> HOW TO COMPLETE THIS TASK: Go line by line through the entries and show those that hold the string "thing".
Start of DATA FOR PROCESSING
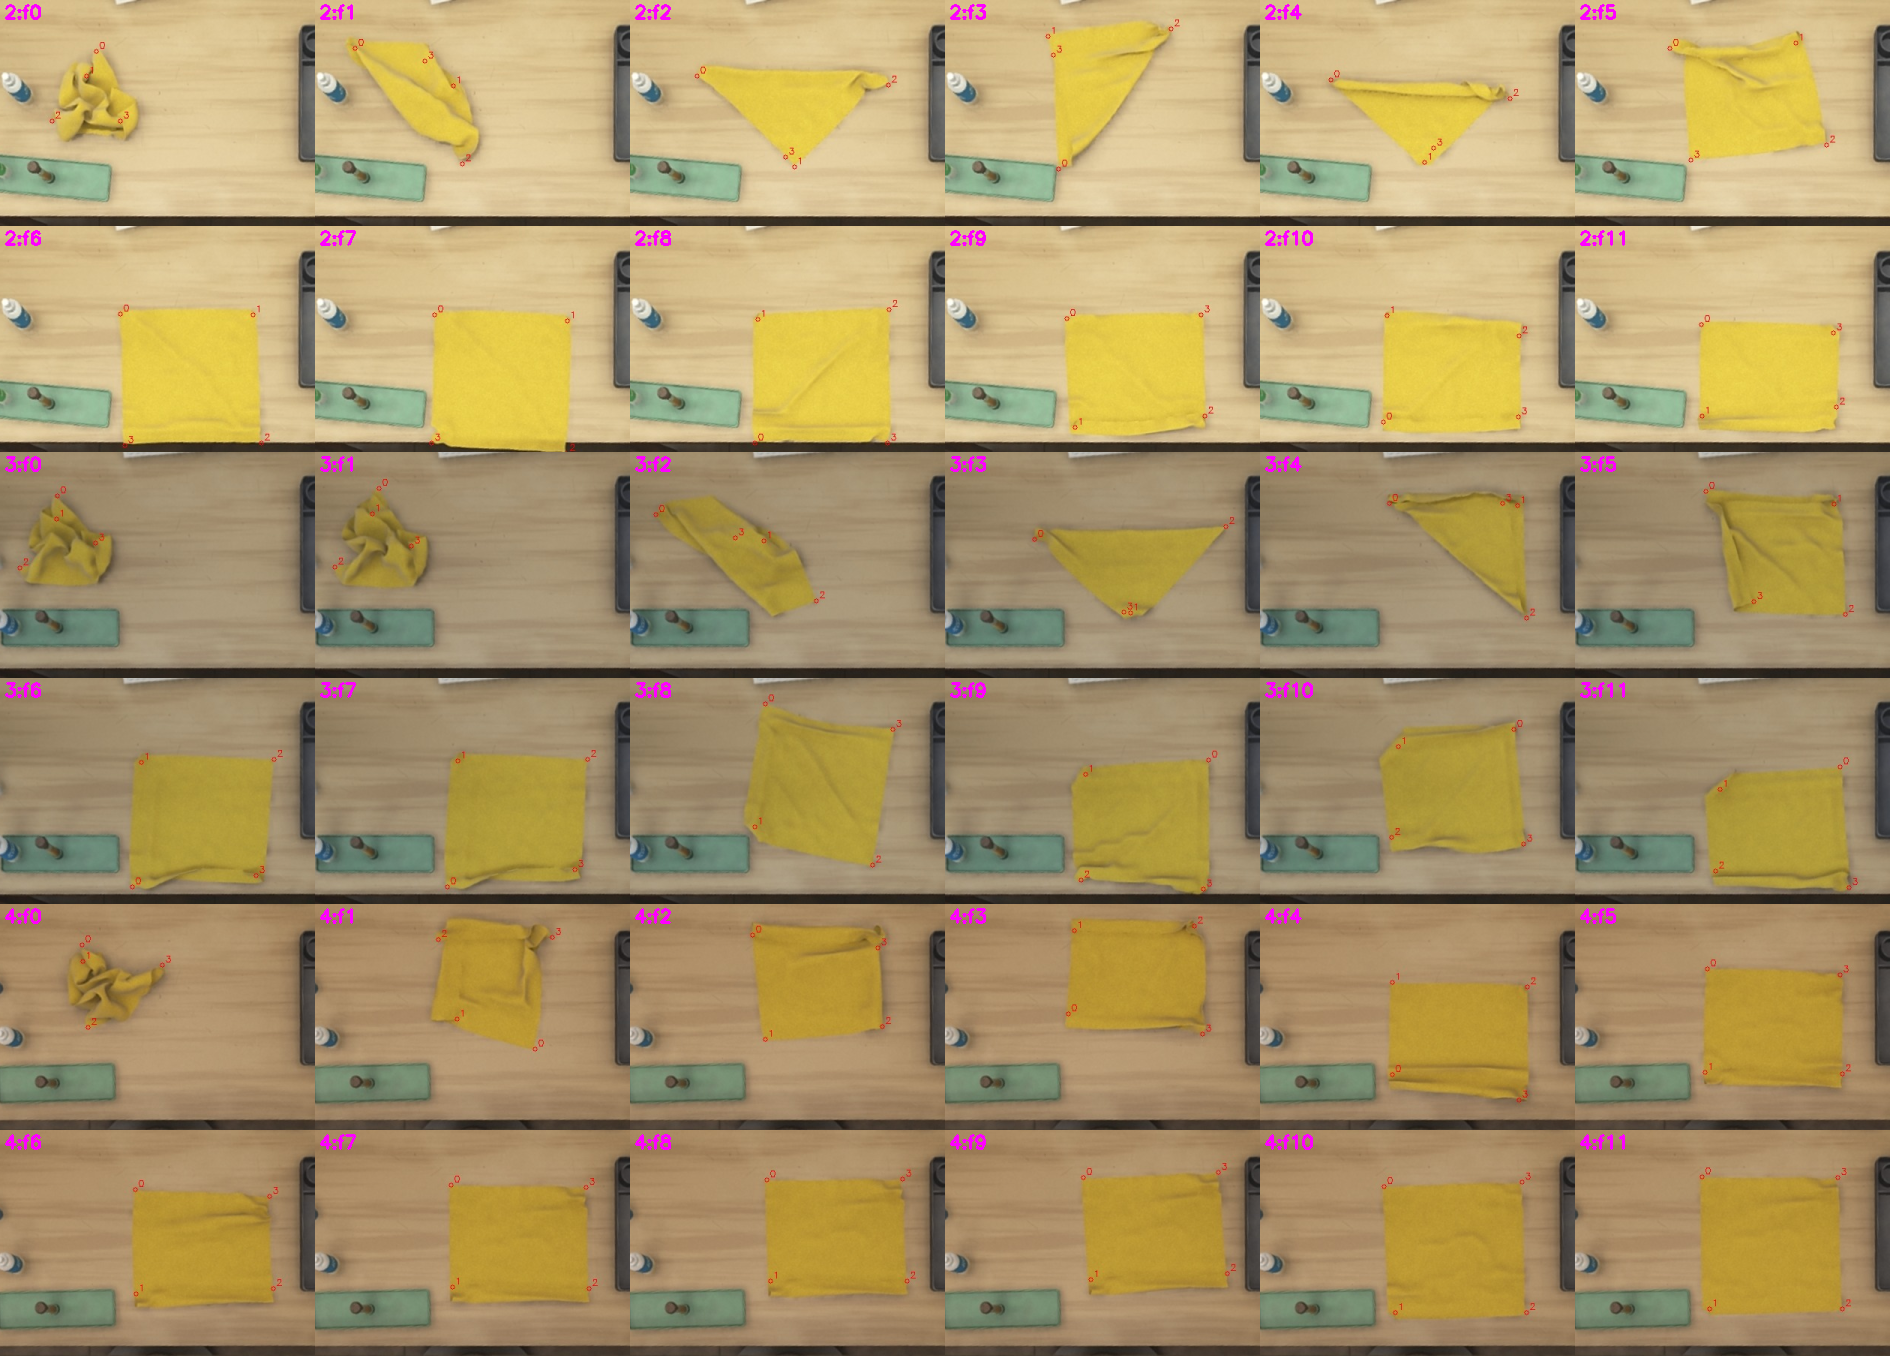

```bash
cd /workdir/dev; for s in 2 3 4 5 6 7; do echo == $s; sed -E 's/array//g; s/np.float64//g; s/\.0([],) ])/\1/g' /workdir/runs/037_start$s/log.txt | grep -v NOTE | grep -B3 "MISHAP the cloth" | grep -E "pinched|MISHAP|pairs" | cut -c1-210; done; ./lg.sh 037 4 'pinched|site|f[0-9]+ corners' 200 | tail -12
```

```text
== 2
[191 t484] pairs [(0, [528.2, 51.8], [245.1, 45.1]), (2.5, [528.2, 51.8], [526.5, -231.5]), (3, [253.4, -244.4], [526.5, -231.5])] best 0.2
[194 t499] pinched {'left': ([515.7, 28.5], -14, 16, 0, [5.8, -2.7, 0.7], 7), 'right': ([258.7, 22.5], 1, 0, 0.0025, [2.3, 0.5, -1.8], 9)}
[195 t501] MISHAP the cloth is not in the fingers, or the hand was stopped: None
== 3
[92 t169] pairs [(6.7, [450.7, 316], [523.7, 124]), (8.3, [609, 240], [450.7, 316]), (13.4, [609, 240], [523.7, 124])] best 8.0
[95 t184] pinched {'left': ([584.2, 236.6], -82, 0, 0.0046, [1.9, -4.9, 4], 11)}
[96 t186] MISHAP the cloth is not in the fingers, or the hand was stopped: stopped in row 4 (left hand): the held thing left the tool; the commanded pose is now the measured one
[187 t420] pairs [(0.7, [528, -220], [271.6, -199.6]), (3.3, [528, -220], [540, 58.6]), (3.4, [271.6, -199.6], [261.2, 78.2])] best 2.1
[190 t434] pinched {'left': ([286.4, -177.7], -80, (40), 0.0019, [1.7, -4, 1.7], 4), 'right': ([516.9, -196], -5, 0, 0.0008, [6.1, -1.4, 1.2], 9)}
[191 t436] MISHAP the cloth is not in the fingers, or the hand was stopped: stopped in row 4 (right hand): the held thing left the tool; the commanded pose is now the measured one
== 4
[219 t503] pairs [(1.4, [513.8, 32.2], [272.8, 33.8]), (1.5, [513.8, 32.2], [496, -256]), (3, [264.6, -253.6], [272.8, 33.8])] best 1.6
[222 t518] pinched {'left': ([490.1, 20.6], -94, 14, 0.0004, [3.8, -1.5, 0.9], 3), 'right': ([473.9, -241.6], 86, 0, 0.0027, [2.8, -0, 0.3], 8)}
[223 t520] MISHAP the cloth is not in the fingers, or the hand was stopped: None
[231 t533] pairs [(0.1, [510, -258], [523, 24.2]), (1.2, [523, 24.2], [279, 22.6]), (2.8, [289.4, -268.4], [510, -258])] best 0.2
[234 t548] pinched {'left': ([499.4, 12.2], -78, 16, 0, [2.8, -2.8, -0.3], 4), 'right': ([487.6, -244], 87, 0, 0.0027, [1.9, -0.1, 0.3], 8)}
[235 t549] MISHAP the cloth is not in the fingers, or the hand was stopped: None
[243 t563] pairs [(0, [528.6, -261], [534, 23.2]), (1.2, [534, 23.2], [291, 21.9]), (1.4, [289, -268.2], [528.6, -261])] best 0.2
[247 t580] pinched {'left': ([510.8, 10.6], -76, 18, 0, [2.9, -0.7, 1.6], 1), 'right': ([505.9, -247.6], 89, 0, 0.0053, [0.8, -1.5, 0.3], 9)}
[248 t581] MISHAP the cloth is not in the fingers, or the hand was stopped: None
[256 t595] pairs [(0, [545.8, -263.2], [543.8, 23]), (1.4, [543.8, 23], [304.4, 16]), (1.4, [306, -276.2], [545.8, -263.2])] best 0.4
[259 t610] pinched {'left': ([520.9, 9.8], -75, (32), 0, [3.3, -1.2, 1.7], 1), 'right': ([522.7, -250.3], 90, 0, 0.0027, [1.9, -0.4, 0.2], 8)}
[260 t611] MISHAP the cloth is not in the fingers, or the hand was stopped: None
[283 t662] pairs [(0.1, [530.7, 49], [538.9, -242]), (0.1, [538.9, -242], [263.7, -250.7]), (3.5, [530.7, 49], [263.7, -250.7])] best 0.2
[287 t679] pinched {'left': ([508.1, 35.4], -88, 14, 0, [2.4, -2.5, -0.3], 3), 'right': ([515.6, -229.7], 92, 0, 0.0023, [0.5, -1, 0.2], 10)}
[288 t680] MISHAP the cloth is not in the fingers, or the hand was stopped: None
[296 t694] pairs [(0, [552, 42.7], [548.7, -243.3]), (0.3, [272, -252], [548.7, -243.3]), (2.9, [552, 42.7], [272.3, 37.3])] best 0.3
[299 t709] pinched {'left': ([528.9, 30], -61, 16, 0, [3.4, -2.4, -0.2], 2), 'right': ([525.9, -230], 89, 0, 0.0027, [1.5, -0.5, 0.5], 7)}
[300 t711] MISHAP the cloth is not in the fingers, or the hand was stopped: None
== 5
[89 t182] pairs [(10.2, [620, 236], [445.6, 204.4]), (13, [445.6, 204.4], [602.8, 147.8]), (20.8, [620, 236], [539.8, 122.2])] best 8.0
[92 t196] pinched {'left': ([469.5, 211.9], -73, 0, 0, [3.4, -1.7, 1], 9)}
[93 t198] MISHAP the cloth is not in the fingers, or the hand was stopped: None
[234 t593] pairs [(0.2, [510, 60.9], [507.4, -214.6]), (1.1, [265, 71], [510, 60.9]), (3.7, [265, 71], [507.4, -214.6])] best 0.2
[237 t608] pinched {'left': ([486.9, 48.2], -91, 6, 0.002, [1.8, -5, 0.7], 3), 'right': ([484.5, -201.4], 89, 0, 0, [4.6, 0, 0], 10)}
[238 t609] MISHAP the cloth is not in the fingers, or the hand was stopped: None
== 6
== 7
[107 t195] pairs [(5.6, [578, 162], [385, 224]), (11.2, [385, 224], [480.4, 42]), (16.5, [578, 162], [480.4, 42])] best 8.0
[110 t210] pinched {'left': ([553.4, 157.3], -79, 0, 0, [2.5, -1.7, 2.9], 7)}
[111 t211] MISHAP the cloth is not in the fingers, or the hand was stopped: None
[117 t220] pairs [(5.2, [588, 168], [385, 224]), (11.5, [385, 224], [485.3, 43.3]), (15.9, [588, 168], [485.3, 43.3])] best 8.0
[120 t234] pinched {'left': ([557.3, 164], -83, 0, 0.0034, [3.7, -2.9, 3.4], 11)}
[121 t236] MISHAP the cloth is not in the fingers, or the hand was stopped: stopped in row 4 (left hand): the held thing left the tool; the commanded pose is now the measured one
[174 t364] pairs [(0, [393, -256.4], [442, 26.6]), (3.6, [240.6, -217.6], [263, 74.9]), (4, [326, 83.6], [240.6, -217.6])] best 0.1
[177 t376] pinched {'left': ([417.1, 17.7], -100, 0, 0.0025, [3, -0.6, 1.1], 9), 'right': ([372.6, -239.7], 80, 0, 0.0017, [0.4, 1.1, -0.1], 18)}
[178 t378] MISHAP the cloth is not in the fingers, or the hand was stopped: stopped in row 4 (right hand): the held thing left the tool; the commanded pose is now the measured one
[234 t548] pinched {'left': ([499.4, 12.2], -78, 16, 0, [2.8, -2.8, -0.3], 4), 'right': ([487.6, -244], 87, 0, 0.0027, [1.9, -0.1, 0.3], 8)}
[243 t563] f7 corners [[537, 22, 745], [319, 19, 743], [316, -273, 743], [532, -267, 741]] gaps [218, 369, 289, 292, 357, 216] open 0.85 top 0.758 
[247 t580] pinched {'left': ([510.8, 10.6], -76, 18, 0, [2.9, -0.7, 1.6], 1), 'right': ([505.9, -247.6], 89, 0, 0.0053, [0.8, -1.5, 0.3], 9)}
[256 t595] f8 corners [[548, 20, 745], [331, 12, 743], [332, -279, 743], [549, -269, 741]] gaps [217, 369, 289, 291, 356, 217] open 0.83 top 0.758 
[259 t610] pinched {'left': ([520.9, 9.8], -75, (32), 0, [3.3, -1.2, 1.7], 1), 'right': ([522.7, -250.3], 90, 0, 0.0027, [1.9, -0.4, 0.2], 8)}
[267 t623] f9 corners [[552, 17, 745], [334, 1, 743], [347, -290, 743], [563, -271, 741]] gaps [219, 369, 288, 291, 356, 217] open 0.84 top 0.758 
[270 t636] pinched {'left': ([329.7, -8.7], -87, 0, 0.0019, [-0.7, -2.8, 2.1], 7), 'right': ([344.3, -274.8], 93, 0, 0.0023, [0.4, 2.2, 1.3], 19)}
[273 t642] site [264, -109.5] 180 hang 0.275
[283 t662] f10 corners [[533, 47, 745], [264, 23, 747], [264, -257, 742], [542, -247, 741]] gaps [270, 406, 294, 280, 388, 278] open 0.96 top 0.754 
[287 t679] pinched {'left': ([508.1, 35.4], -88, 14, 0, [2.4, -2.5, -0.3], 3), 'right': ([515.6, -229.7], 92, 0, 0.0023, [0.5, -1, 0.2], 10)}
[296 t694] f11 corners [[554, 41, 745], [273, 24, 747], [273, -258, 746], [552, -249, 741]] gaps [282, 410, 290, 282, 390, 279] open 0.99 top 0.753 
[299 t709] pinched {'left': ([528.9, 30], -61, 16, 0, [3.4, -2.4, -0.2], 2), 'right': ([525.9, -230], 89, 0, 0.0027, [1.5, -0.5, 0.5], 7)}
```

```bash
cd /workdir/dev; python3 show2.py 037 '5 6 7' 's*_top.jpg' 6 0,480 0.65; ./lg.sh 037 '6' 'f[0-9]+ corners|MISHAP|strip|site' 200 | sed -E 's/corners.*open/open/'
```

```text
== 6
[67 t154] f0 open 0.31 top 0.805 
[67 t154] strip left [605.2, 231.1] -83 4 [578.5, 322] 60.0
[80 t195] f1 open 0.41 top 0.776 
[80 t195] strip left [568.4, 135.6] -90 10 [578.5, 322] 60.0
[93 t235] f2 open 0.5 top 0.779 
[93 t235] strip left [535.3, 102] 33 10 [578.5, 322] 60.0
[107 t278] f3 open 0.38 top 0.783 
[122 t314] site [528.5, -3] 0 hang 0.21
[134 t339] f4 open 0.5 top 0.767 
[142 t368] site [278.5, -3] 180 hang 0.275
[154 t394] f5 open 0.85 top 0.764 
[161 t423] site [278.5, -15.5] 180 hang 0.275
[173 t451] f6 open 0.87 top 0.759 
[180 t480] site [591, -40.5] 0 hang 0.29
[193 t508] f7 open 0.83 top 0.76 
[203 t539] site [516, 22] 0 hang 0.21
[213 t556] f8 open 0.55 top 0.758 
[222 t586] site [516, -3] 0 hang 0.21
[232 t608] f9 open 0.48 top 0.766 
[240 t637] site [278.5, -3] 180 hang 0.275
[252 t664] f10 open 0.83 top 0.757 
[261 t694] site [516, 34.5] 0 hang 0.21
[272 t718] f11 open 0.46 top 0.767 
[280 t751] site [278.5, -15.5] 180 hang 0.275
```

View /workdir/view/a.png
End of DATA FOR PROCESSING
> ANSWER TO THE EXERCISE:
[96 t186] MISHAP the cloth is not in the fingers, or the hand was stopped: stopped in row 4 (left hand): the held thing left the tool; the commanded pose is now the measured one
[191 t436] MISHAP the cloth is not in the fingers, or the hand was stopped: stopped in row 4 (right hand): the held thing left the tool; the commanded pose is now the measured one
[121 t236] MISHAP the cloth is not in the fingers, or the hand was stopped: stopped in row 4 (left hand): the held thing left the tool; the commanded pose is now the measured one
[178 t378] MISHAP the cloth is not in the fingers, or the hand was stopped: stopped in row 4 (right hand): the held thing left the tool; the commanded pose is now the measured one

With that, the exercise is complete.